Dive Brief:
- Heartland Express reported a net loss of $1.9 million for Q4, its fourth consecutive loss — but its least painful quarter of 2024.
- The Iowa-headquartered TL carrier reported a full-year operating ratio of 101.9% for 2024, up from 96.5% in 2023.
- “Even in this challenging and prolonged negative operating environment, we continued to generate positive operating cash flows,” CEO Mike Gerdin said in an earnings announcement.
Dive Insight:
Heartland has worked to integrate massive acquisitions during a two-year freight recession.
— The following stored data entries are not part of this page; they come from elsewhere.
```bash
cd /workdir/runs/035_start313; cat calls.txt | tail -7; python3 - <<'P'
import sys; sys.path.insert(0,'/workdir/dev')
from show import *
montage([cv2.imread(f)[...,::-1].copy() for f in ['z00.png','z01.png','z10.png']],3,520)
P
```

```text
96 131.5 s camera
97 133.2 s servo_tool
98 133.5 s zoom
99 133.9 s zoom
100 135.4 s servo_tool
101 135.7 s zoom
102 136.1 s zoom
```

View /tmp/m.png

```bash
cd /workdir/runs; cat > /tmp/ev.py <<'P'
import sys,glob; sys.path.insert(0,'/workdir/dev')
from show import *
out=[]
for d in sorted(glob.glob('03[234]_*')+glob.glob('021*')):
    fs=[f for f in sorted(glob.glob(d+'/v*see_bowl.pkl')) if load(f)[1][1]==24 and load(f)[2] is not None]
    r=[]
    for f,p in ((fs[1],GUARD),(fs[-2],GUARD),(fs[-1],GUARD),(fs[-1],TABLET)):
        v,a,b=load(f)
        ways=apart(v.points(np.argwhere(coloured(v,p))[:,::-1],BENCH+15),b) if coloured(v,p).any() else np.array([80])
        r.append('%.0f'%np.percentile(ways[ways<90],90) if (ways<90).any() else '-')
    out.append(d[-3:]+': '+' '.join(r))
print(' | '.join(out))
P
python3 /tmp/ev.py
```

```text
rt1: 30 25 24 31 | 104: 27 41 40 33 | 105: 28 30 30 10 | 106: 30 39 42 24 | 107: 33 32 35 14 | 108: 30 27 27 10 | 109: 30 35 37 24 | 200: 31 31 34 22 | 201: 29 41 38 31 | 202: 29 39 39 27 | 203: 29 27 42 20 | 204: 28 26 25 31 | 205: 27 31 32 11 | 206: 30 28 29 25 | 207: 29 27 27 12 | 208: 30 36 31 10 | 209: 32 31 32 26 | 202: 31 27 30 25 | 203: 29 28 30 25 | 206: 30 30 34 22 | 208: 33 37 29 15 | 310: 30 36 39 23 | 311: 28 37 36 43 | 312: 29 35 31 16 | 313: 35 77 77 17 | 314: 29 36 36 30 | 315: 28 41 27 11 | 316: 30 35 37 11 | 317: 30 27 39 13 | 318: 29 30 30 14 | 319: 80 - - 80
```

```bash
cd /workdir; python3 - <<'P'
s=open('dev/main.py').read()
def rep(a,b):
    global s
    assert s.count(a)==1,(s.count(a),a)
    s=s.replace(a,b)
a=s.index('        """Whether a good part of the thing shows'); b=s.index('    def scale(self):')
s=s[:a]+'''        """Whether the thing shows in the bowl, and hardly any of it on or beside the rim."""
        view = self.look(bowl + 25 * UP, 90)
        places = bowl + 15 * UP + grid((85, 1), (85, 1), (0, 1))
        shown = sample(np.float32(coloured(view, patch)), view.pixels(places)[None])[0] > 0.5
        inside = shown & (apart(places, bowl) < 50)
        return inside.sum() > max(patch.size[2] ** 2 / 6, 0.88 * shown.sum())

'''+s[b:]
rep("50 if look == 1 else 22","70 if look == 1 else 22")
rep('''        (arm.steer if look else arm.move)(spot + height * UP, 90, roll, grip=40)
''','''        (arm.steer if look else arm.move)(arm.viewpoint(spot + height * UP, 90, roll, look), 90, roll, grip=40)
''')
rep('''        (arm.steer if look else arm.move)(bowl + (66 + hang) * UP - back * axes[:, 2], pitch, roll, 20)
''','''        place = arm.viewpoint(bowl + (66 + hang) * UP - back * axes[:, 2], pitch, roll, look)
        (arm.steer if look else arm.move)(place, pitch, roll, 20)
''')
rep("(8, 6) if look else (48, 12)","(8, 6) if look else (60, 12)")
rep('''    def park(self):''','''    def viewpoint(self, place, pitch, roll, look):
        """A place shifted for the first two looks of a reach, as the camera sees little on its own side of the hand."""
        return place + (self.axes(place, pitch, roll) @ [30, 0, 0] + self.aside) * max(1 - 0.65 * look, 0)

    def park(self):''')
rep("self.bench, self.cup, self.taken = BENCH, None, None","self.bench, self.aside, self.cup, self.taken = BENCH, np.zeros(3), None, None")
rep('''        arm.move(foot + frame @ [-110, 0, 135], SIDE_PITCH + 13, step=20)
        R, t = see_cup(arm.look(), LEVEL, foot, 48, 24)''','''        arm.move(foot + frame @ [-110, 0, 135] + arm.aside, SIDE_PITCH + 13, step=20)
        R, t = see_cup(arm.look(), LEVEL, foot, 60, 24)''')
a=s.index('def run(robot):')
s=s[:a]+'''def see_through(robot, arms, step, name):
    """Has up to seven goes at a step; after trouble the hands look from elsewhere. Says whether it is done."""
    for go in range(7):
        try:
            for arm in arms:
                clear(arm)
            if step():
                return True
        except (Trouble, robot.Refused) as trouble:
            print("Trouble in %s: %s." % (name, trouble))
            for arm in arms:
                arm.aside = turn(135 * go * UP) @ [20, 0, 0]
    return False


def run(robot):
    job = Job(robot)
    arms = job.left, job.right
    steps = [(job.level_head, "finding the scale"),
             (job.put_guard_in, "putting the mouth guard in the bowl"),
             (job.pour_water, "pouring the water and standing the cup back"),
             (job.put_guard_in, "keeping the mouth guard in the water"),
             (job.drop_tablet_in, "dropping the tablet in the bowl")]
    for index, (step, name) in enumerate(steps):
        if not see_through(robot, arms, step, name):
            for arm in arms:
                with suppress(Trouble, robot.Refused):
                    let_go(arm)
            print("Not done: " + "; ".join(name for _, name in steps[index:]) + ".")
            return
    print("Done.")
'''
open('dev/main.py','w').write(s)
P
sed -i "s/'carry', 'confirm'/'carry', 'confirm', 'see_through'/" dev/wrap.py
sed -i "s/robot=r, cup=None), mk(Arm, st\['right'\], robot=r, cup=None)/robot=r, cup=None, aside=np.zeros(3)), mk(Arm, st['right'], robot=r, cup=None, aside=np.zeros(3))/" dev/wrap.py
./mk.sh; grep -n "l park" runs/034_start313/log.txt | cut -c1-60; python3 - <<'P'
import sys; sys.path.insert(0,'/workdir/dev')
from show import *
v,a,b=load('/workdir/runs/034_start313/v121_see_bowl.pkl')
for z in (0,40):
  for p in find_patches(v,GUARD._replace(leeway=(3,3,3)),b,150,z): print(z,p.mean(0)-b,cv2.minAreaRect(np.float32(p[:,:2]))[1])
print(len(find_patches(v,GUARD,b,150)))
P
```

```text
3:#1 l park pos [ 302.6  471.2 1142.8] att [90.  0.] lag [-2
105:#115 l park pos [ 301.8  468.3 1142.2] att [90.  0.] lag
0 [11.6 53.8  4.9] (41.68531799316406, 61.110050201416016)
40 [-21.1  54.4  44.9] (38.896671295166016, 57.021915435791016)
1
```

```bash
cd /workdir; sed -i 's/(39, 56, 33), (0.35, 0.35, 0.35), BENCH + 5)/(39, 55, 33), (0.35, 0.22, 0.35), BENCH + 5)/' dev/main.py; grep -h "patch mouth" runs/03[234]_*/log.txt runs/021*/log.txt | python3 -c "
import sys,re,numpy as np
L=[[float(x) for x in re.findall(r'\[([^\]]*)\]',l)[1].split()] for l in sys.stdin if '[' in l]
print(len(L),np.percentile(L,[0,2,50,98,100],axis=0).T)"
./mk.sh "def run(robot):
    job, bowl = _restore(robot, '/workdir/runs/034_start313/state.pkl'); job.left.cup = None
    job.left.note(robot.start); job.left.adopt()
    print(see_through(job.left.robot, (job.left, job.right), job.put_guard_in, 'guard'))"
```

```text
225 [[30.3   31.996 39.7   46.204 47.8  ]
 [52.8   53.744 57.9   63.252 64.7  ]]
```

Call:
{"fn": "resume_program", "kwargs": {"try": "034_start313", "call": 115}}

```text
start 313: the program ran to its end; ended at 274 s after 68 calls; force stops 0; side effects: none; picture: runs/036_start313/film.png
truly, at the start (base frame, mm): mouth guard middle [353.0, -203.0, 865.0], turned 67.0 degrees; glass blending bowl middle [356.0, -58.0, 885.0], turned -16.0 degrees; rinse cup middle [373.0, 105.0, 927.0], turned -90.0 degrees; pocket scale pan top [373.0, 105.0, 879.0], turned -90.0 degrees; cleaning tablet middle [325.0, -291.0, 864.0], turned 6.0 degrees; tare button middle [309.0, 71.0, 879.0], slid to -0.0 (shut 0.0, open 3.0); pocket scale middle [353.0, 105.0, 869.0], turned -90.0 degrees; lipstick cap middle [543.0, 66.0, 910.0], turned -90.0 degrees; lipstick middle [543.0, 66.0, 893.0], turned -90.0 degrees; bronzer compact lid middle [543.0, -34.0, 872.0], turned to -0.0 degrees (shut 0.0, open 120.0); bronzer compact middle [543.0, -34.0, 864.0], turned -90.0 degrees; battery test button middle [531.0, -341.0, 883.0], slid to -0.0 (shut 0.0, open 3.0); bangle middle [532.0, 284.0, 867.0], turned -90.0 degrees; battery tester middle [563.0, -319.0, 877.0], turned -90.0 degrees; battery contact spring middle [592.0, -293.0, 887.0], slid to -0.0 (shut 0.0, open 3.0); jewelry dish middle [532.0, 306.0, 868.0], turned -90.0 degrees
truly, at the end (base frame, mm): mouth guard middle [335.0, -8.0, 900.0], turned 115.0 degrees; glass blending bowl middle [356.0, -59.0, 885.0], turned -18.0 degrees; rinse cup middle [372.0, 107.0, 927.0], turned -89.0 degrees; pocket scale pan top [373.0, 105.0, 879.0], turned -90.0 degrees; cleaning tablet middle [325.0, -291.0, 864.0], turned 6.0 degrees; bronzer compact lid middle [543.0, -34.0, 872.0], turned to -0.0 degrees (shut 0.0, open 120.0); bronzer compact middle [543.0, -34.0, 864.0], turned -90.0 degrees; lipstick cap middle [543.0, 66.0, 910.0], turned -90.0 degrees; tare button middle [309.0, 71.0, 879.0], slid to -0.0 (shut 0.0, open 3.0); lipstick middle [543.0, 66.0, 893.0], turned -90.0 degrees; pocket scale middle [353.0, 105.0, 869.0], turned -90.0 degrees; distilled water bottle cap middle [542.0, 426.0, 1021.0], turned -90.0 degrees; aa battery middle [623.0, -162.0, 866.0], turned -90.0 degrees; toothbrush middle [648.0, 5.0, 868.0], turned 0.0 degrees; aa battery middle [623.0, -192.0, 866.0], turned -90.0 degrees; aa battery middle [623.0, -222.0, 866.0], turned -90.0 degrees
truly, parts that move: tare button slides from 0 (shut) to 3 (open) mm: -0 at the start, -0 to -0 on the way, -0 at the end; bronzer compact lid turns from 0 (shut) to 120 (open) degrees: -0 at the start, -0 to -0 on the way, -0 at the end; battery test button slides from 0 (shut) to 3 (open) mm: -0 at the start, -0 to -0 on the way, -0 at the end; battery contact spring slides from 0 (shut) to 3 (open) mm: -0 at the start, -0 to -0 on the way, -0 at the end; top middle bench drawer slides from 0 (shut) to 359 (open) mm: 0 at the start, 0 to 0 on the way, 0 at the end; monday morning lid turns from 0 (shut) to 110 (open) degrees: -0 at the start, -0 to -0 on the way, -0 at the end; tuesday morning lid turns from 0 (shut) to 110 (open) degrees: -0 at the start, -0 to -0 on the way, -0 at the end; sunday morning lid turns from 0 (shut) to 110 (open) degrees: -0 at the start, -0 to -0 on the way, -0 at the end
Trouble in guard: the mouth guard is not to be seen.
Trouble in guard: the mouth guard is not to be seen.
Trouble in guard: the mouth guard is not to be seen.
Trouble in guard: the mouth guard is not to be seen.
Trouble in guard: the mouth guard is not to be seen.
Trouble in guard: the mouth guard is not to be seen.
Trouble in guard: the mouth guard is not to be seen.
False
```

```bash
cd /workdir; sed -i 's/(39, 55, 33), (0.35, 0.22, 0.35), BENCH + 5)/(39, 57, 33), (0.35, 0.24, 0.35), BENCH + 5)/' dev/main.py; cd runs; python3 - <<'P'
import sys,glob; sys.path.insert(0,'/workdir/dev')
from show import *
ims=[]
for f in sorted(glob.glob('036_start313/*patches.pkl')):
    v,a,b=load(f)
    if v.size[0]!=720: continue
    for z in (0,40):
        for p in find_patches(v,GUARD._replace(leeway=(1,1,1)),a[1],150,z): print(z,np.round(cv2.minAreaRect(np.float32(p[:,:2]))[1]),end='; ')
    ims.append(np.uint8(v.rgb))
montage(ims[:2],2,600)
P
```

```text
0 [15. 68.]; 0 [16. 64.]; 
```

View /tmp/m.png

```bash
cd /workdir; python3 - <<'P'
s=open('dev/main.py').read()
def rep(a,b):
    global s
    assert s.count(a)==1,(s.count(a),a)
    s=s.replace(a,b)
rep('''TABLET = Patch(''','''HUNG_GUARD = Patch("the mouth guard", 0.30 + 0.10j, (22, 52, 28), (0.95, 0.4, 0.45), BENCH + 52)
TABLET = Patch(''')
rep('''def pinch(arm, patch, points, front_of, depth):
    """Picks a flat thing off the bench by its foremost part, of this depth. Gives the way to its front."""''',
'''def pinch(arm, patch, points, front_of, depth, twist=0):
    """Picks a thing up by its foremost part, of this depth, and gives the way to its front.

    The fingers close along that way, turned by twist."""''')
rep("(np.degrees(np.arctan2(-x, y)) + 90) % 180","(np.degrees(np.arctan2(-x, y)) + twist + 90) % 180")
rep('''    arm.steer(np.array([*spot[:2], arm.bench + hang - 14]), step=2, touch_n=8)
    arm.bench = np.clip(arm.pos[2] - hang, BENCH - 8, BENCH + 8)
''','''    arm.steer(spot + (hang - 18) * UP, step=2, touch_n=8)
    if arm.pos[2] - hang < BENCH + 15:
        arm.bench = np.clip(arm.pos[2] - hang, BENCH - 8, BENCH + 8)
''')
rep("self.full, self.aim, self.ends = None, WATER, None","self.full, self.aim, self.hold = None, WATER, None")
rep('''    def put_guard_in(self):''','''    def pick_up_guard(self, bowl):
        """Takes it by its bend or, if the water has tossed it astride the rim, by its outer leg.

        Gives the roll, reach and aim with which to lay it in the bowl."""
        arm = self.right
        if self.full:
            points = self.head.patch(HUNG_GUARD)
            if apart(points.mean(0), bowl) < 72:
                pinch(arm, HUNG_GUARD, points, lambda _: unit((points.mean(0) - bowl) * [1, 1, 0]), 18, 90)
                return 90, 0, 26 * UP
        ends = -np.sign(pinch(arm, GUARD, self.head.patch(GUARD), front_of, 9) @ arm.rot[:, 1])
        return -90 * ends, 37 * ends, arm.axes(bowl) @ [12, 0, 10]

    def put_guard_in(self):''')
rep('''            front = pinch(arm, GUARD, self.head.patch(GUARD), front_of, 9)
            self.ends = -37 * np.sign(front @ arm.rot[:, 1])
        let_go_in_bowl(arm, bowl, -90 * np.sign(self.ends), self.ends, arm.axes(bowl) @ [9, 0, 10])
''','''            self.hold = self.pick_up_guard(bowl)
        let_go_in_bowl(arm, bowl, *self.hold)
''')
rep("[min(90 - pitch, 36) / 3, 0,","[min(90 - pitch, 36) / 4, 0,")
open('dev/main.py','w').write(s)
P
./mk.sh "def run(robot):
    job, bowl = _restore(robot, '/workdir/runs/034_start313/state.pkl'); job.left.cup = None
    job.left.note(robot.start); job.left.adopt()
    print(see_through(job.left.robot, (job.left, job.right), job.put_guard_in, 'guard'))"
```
The Cass Freight Shipment Index in Q4 2024 was down 3.2% YoY, hitting its lowest Q4 reading that the industry has seen in the last 15 years, C.H. Robinson President of North American Surface Transportation Michael Castagnetto said on an earnings call last week.
In 2022, Heartland bought Roaring Spring, Pennsylvania-based Smith Transport, and the carrier then acquired TFI International’s non-dedicated dry van and reefer Contract Freighters business along with CFI Logistica operations in Mexico.
Since then, Heartland has noted challenges in bringing those brands into a target operating ratio involving the low-80s, but the carrier carrier improved earnings in both its legacy and acquired brands in 2024. The OR for its legacy brands was 96.3% in Q4, a 3.6 percentage point improvement compared to Q1, and its CFI and Smith OR was 102.6%, a 7.1 percentage point improvement.
“While it is early in the quarter and extreme winter weather conditions so far in 2025 make comparison difficult, we are seeing a positive shift in customer rate and volume negotiations that we expect to strengthen as the year unfolds,” Gerdin said.
In Q4 2023, the carrier received a boost in cash through the sale of three terminals, landing $25.6 million. As of Dec. 31, 2024, the company had $12.8 million in cash balances — a $15.3 million decline compared to the prior year.